Fans of Delirium, the first book in this dystopian trilogy written by Lauren Oliver, will be easily swept into this sequel entitled Pandemonium.

Lena is alive--but just barely. Alex was the one who knew how to survive in the Wilds, but he didn’t make it into the Wilds with her. They caught him at the fence. Alex is lost to her. Lena is lost to her grief at having lost the love of her life.

Rebirth is how Lena describes how Raven rescues her. The Old Lena is dead. The new Lena is now learning survival from a band of Invalids living in the remains of a bombed out development.

The Homestead is unlike anything Lena has ever seen. Life is so primitive—lived on the edge. Nothing is wasted. Food is scarce. The snaring of a rabbit is the most welcome food Lena has had in days. Being free from the repressive society from which she has run isn’t exactly how she imagined it would be.

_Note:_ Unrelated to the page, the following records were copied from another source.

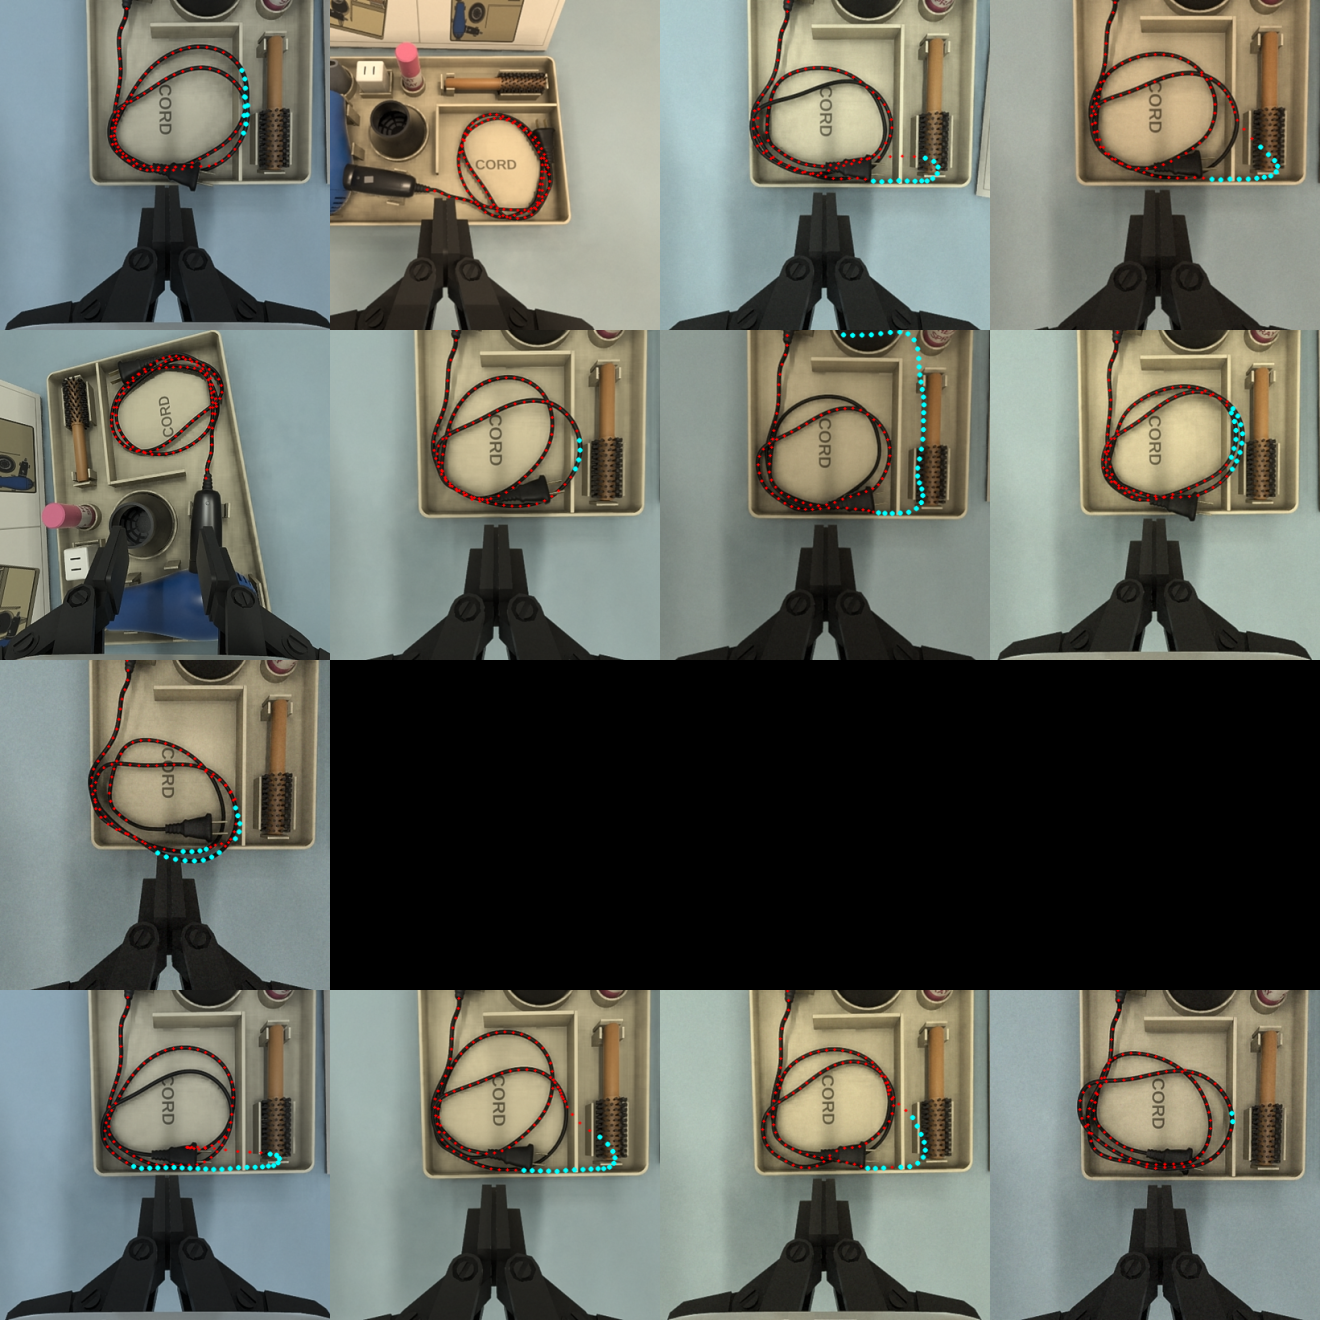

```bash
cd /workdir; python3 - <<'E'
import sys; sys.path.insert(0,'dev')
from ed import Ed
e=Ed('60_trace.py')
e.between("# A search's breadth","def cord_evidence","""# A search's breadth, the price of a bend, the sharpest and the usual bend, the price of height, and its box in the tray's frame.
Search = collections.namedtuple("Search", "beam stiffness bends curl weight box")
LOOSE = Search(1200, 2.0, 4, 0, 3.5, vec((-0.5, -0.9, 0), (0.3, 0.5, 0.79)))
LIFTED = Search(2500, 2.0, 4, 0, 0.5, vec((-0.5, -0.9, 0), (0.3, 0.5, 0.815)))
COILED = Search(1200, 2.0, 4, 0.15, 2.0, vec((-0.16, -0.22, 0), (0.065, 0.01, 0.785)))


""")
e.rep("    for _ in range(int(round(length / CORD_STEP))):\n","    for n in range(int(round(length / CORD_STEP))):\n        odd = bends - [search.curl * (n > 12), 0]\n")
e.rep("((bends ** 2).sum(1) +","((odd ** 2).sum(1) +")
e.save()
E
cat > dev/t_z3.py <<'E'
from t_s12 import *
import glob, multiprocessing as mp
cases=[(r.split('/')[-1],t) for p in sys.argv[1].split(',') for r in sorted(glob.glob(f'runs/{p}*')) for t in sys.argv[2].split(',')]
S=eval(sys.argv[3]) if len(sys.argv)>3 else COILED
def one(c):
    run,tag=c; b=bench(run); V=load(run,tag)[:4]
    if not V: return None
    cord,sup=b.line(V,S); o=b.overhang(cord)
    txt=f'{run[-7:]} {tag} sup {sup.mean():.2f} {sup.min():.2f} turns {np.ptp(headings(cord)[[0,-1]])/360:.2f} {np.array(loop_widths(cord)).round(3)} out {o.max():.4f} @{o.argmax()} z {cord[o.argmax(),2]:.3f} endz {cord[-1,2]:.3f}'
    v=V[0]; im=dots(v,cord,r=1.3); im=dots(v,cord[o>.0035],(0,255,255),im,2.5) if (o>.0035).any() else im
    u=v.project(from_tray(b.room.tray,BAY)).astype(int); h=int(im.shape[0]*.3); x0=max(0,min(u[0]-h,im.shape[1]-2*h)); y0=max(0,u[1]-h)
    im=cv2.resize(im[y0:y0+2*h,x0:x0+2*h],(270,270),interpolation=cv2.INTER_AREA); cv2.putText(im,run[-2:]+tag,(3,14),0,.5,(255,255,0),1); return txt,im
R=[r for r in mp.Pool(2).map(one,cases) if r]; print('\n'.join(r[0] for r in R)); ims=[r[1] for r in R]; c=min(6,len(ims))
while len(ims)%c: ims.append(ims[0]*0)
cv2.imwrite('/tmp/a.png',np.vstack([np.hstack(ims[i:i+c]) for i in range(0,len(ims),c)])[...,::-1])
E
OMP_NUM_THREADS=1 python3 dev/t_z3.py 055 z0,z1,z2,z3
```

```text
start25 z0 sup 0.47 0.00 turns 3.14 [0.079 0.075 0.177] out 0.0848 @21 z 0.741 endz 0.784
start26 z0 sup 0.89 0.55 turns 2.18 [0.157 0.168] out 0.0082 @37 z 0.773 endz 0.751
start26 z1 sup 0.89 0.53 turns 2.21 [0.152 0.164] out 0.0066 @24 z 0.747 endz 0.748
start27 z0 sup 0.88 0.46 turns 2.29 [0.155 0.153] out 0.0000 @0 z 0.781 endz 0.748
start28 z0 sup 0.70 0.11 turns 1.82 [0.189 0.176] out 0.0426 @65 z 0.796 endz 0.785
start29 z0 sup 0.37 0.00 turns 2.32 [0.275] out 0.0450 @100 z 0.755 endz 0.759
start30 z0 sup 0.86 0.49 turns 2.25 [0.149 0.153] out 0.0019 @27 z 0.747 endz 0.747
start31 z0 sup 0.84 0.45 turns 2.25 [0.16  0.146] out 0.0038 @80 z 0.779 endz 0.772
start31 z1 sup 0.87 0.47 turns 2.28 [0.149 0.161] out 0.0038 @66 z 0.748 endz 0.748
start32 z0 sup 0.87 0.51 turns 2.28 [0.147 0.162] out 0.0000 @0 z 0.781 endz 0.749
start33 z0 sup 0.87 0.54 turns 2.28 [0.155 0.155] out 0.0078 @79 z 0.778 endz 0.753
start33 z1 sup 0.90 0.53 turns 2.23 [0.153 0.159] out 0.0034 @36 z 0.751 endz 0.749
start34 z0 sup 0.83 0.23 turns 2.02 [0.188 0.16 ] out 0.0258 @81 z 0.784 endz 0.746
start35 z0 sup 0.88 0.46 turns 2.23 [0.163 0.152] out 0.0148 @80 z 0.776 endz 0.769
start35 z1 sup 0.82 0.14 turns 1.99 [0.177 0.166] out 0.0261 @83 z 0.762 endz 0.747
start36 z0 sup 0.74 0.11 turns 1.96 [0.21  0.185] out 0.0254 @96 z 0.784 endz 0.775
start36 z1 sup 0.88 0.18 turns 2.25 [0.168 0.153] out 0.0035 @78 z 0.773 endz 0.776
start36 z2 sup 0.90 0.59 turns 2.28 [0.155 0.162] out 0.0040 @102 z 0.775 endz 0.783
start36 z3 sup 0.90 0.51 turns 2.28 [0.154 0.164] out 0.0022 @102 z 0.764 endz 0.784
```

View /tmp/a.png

Life lived in the Wilds is a very hard life--a life without the luxuries of running water, clean clothing, or electricity. With winter setting in, the settlement will need to travel south to warmer quarters. Raven hopes they will all survive the journey. Without proper shelter along the way, without medicine and food supplies, the going will be very tough.

There is no going back for Lena. She is part of the resistance. She is an Invalid.

This story is told in alternating chapters--Lena's adjustment to the Wilds, Lena's life in Manhattan as part of the resistance trying desperately to stop the lowering of the age at which the cure for deliria is administered.

There is a lot of action in this book compared to Delirium. There are many twists and turns to the plot. Fans will be anxiously awaiting the third book in the trilogy!